Em Barcelona, Juan Manuel Cañizares, Juan Rámon Claro e José Miguel Cerro foram nomes importantes para a tua formação.

O guitarrista que és hoje traz consigo cada uma destas influências e as suas sabedorias ou soubeste distanciar-te e criar algo só teu?

Durante o processo de aprendizagem era muito difícil “distanciar-me” porque o objetivo era exactamente “copiar”. Depois de assimilada a linguagem e o estilo, decidi regressar às raízes e misturar tudo aquilo que sou.

 

2.: O que sentiste quando o Pedro Jóia te apresentou o Flamenco?

Como foi ouvires pela primeira vez Vicente Amigo e apaixonares-te de tal forma que alteraste toda a tua vida futura em função disso?

Ainda hoje não entendo como tudo isso se processa… Quando sentes paixão por algo, isso conduz o teu futuro e nem dás por isso!

 

3.: Mudaste-te de Évora para Barcelona e durante cinco anos estudaste Guitarra Flamenca.

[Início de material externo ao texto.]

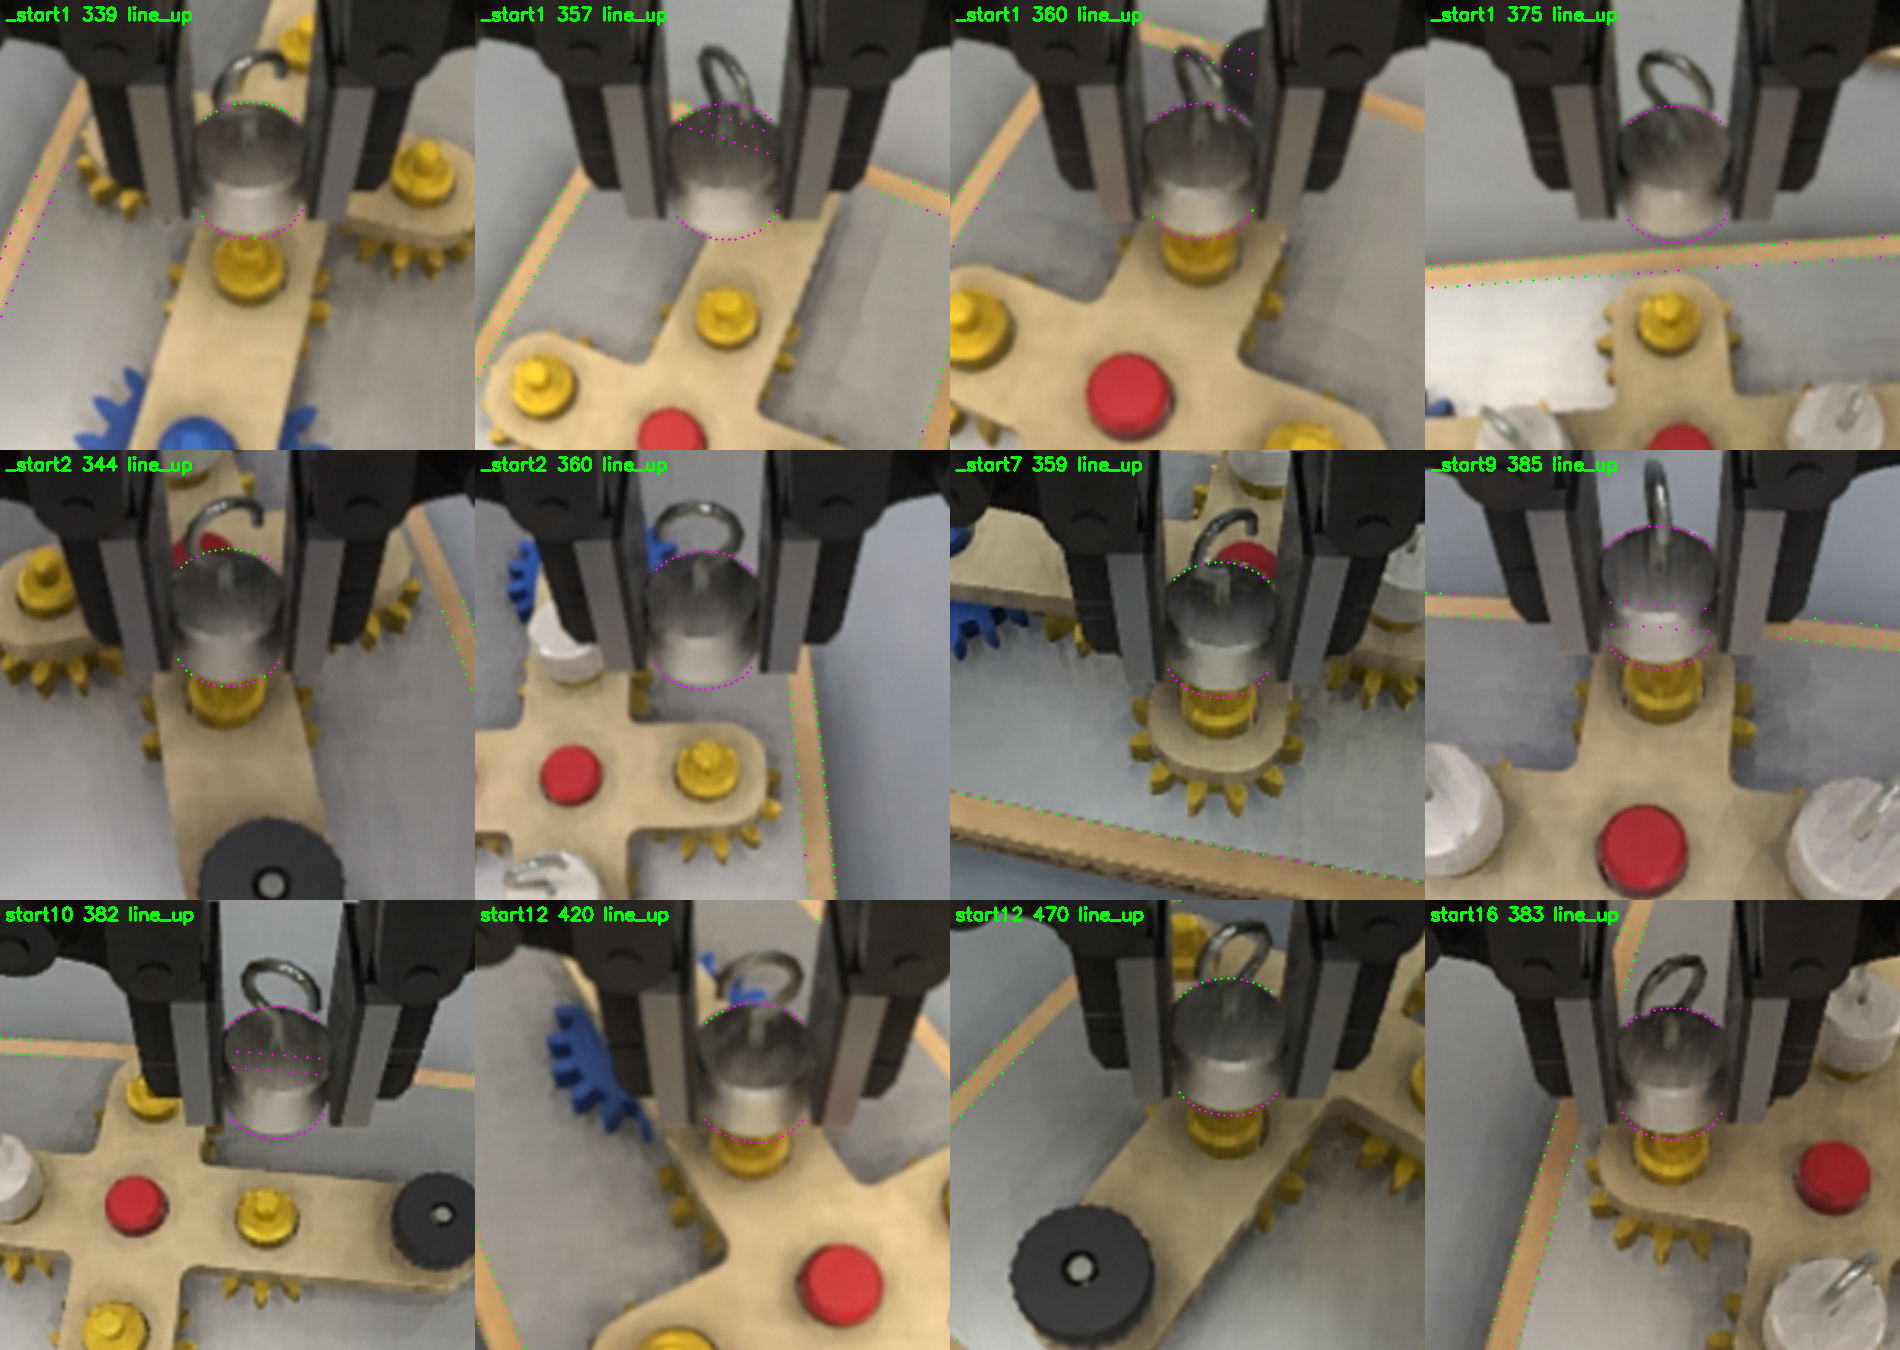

Foi surpreendente terminares o curso e obteres classificação máxima de Matrícula de Honor, num concerto com composições tuas?

Sim, assim foi. Se bem que uma “classificação máxima” nunca é uma classificação máxima porque estamos sempre a aprender e temos sempre defeitos… Mas é tão bom que assim seja, senão que aborrecida seria a vida.

 

 

4.: Foi um concerto com uma forte componente instrumental que juntou os três principais elementos do Flamenco Tradicional: guitarra, canto e baile.

Completa-te mais a guitarra a solo ou a acompanhar o canto ou o baile flamenco?

Absolutamente as duas coisas..! É como num dia apetecer-te chuva e outro apetecer-te sol.

 

6.:  Participas também em diversos projetos de Jazz, Bossa-Nova, World-Music. A tua inspiração surge também de outros estilos musicais?

Sim, gosto de praticamente todos os géneros musicais. Penso que em cada cultura há o bonito e o feio, o excelente e o medíocre. E tudo faz falta!

 

7.: Quem são os músicos que ainda não tiveste oportunidade de conhecer mas por quem davas uma das tuas guitarras por trinta minutos de conversa?

Mais que de músicos gosto de Pessoas. Daria qualquer guitarra minha por qualquer bom amigo. A guitarra é um apenas um bocado de pau com cordas; o coração não tem preço.

 

8.: Em 2015 produziste o disco ‘Jangada de Pedra’ dos Fado Violado; uma união entre fado e flamenco no teu estúdio (e escola de música) em Barcelona.

A pedagogia e a produção musical convivem sempre, ao mesmo nível, com a tua profissão de guitarrista flamenco?

Gosto muito de dar aulas e de gravação, assim como de subir ao palco. Costuma-se dizer que é no ensinar que verdadeiramente se completa o processo de aprendizagem de uma matéria.

 

9.: Para quando um projeto a solo?

Está a caminho… Mas o tempo é esse recurso que nunca sobra.

 

10.: Quem era o Daniel da Silva antes de descobrir o Flamenco e quem é hoje? Sentes que esta arte te transformou e tornou mais inteiro na tua expressão musical? 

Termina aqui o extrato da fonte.